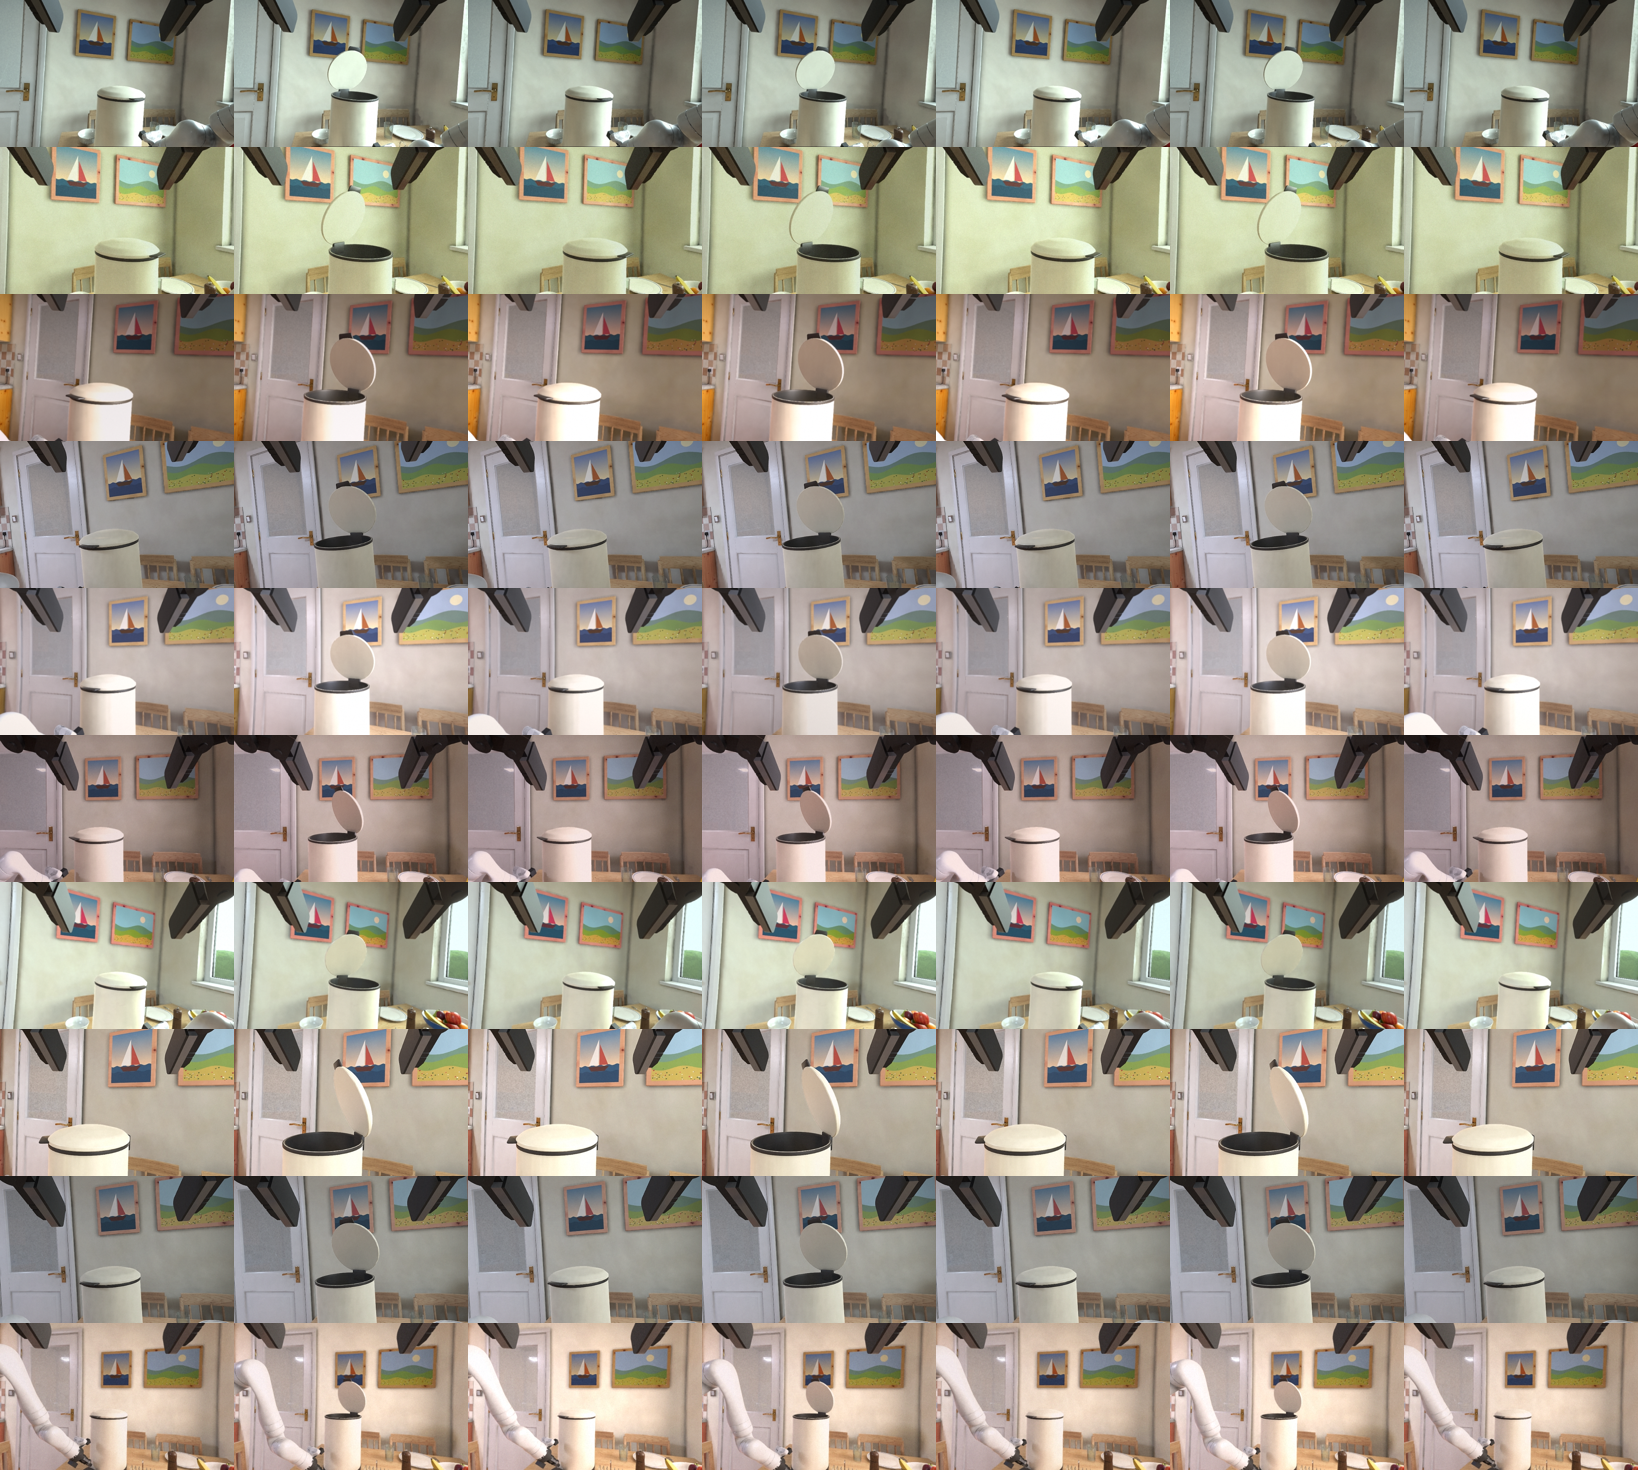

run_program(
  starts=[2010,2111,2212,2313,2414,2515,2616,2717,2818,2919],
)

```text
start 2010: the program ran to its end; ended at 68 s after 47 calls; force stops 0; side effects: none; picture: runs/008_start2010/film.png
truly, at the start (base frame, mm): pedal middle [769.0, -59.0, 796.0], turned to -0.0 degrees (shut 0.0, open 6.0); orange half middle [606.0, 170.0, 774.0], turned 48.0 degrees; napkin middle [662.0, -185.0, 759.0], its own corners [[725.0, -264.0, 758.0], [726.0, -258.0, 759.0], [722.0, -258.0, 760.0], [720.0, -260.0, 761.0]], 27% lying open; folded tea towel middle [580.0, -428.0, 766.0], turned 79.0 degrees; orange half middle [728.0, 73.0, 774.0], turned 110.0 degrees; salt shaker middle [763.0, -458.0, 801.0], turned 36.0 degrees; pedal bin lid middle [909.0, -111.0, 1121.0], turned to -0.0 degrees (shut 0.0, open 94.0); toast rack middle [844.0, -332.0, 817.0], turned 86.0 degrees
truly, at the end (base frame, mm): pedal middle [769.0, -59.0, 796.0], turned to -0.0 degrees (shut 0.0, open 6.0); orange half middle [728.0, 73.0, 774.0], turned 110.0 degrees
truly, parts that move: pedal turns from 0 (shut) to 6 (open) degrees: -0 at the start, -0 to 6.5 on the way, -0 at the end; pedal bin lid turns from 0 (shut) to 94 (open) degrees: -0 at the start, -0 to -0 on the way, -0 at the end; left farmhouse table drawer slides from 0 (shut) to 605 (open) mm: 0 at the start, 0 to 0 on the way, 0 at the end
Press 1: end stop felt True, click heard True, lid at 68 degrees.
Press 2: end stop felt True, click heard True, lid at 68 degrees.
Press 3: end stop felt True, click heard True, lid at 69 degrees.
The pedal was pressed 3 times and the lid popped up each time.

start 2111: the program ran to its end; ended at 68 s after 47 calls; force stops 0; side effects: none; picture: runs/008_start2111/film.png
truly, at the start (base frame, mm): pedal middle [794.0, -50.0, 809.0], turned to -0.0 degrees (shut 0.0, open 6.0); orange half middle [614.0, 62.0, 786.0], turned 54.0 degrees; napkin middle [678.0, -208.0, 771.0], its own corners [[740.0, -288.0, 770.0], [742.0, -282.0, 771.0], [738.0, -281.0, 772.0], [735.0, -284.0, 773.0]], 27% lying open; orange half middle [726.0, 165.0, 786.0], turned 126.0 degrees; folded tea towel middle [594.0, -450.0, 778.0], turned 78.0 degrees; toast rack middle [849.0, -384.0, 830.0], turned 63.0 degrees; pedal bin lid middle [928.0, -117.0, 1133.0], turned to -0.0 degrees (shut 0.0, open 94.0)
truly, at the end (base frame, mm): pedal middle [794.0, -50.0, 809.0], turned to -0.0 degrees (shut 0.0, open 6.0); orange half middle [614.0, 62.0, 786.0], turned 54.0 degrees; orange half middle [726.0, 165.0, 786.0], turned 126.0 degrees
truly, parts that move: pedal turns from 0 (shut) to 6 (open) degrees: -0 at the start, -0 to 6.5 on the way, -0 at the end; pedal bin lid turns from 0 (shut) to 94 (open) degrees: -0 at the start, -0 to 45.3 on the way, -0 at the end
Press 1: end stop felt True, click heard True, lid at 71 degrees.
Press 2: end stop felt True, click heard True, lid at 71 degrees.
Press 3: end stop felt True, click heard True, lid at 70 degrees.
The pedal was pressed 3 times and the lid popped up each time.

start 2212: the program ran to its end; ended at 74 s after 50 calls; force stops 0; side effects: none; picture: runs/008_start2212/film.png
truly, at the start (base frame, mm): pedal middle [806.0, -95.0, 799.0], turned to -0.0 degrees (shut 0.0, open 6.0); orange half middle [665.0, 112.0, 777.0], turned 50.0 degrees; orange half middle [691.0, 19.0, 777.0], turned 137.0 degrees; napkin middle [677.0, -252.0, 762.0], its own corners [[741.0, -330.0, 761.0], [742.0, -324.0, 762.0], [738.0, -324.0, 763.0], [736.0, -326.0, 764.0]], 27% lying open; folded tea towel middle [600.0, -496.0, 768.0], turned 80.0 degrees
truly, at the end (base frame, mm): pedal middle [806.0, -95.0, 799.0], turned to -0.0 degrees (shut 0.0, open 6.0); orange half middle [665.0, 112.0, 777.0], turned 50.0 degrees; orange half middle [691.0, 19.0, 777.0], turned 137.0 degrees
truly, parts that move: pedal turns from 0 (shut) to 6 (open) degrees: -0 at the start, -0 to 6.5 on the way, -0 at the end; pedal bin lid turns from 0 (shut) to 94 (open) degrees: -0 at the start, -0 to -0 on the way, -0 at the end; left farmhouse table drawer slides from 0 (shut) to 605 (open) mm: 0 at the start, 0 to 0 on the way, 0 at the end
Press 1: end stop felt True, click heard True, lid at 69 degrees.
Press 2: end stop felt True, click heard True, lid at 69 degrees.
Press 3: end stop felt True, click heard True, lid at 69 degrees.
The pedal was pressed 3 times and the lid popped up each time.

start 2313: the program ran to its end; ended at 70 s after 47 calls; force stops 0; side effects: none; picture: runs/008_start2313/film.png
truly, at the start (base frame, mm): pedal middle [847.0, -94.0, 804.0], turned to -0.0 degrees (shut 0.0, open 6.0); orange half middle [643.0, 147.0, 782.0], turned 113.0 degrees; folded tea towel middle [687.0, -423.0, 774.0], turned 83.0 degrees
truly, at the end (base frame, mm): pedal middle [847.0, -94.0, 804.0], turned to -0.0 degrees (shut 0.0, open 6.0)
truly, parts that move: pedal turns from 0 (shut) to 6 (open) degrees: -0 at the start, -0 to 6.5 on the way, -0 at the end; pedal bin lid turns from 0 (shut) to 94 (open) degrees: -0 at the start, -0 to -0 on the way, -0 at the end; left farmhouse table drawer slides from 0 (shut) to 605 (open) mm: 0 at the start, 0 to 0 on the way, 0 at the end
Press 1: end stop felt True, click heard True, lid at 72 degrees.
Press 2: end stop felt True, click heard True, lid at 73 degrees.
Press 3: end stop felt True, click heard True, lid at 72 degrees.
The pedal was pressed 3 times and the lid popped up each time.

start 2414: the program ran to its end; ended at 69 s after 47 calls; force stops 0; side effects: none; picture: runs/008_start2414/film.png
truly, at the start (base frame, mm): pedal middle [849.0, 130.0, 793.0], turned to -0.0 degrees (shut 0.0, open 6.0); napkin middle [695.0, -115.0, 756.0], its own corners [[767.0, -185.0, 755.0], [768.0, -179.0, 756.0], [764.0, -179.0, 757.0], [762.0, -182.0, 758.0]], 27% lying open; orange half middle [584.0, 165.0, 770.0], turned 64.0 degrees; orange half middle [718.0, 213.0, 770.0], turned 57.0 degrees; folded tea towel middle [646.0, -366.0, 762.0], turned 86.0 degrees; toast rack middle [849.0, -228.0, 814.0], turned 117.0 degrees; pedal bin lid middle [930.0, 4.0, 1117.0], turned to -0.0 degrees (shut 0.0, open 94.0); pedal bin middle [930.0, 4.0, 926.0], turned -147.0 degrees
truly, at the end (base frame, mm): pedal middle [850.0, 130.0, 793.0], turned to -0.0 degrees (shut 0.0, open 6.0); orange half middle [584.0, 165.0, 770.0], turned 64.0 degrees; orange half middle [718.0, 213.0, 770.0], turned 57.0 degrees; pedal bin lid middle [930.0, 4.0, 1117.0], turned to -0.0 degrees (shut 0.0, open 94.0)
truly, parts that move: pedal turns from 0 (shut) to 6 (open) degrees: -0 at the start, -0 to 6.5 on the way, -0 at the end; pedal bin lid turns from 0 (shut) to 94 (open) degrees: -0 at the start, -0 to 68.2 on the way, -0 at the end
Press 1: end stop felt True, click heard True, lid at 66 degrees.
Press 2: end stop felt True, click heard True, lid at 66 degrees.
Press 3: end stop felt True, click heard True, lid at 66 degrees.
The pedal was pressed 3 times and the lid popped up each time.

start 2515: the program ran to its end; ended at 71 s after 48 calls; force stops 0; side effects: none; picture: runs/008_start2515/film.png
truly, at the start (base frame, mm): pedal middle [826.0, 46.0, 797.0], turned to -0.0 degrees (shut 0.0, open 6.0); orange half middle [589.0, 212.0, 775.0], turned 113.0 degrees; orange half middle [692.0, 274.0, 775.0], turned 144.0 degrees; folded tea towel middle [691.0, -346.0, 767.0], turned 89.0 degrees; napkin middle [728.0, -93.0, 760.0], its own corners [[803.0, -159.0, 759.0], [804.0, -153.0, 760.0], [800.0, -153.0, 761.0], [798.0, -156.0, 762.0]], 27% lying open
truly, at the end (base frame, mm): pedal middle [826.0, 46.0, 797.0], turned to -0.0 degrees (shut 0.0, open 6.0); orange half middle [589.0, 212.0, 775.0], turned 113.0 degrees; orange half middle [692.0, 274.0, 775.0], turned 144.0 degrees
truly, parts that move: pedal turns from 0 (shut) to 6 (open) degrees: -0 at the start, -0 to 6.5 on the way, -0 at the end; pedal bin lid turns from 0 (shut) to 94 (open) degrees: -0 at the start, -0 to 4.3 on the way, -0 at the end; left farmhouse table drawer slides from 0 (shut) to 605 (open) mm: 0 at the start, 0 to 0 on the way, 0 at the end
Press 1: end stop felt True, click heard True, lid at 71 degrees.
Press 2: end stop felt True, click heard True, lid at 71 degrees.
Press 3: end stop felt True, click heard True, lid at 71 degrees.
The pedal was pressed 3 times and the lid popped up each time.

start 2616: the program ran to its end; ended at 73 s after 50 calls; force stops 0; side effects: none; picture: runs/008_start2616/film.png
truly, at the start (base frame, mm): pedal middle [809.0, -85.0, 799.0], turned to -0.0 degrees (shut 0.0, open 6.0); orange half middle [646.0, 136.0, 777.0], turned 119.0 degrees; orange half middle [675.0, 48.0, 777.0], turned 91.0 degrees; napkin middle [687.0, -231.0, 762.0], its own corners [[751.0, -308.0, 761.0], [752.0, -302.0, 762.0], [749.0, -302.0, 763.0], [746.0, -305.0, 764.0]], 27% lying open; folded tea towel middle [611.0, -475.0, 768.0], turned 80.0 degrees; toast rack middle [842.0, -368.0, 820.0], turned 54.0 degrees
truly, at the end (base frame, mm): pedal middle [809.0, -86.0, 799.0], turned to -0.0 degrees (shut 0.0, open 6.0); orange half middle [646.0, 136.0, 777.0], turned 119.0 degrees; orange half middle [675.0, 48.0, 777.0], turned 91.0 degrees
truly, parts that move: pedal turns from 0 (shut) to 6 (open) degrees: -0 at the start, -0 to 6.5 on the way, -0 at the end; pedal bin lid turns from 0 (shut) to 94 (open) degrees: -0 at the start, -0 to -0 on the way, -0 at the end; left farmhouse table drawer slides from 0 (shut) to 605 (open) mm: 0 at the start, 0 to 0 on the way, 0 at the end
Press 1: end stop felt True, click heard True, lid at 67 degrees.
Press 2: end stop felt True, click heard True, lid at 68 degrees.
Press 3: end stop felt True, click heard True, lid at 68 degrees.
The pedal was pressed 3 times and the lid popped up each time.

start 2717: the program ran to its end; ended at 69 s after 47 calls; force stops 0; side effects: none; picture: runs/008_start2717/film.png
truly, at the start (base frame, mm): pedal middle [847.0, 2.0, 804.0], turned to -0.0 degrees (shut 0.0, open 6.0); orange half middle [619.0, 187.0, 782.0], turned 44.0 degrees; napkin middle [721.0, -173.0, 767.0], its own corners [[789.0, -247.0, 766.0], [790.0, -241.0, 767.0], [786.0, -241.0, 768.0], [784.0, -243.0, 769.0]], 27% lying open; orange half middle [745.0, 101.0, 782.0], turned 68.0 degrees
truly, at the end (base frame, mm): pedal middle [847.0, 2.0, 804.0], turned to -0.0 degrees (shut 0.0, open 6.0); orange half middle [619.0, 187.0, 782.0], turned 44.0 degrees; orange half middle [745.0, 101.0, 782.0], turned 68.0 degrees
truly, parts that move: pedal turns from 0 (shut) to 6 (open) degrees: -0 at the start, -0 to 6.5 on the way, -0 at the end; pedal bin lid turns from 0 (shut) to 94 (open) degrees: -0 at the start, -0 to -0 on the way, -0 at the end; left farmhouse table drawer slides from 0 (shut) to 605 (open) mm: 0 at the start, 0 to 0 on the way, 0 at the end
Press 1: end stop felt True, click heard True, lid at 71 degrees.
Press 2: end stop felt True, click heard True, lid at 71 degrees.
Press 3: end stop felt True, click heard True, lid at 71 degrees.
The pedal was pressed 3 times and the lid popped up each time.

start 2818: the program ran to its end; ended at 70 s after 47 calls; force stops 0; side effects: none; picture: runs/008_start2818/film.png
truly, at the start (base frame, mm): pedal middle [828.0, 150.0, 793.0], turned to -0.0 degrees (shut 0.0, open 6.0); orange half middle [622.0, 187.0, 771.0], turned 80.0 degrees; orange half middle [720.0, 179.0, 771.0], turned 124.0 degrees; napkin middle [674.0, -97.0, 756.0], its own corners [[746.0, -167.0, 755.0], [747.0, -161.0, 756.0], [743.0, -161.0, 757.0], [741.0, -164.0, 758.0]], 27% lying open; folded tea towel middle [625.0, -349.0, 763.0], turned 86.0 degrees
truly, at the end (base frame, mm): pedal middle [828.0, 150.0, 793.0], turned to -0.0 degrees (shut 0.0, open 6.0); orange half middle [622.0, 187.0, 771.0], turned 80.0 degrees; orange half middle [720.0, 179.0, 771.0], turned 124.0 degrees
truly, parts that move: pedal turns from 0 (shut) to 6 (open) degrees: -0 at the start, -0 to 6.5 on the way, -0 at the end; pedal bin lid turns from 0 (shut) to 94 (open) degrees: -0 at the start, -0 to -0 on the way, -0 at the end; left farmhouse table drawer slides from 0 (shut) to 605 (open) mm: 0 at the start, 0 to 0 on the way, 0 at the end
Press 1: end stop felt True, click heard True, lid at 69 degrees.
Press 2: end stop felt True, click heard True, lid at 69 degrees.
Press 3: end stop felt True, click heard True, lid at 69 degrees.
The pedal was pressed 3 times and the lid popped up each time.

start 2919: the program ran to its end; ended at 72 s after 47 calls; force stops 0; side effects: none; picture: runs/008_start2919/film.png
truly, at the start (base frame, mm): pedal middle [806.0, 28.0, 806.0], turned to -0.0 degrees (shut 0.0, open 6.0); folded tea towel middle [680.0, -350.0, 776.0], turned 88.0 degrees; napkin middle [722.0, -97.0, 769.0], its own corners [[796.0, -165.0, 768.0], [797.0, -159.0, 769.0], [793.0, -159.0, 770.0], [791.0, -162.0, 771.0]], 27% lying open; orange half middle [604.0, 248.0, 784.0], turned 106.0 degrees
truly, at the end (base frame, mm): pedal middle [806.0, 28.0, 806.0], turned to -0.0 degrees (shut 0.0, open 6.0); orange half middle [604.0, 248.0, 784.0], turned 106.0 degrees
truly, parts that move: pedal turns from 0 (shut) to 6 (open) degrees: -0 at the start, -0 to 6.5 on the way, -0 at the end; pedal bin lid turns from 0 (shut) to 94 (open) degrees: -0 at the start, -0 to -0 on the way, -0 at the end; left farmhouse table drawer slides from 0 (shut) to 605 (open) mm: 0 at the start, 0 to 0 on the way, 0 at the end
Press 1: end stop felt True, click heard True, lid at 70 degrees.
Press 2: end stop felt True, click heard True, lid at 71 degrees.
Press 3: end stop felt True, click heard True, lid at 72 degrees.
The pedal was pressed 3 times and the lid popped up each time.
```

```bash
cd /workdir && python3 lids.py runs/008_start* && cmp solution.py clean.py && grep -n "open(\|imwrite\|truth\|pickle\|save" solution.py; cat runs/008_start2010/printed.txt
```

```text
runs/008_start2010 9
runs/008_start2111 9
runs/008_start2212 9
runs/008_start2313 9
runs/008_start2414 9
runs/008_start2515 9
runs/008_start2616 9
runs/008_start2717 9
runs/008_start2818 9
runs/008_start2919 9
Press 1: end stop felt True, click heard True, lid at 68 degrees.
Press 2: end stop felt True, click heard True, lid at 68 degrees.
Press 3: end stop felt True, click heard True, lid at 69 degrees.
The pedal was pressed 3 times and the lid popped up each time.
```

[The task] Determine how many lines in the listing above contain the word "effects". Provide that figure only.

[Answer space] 10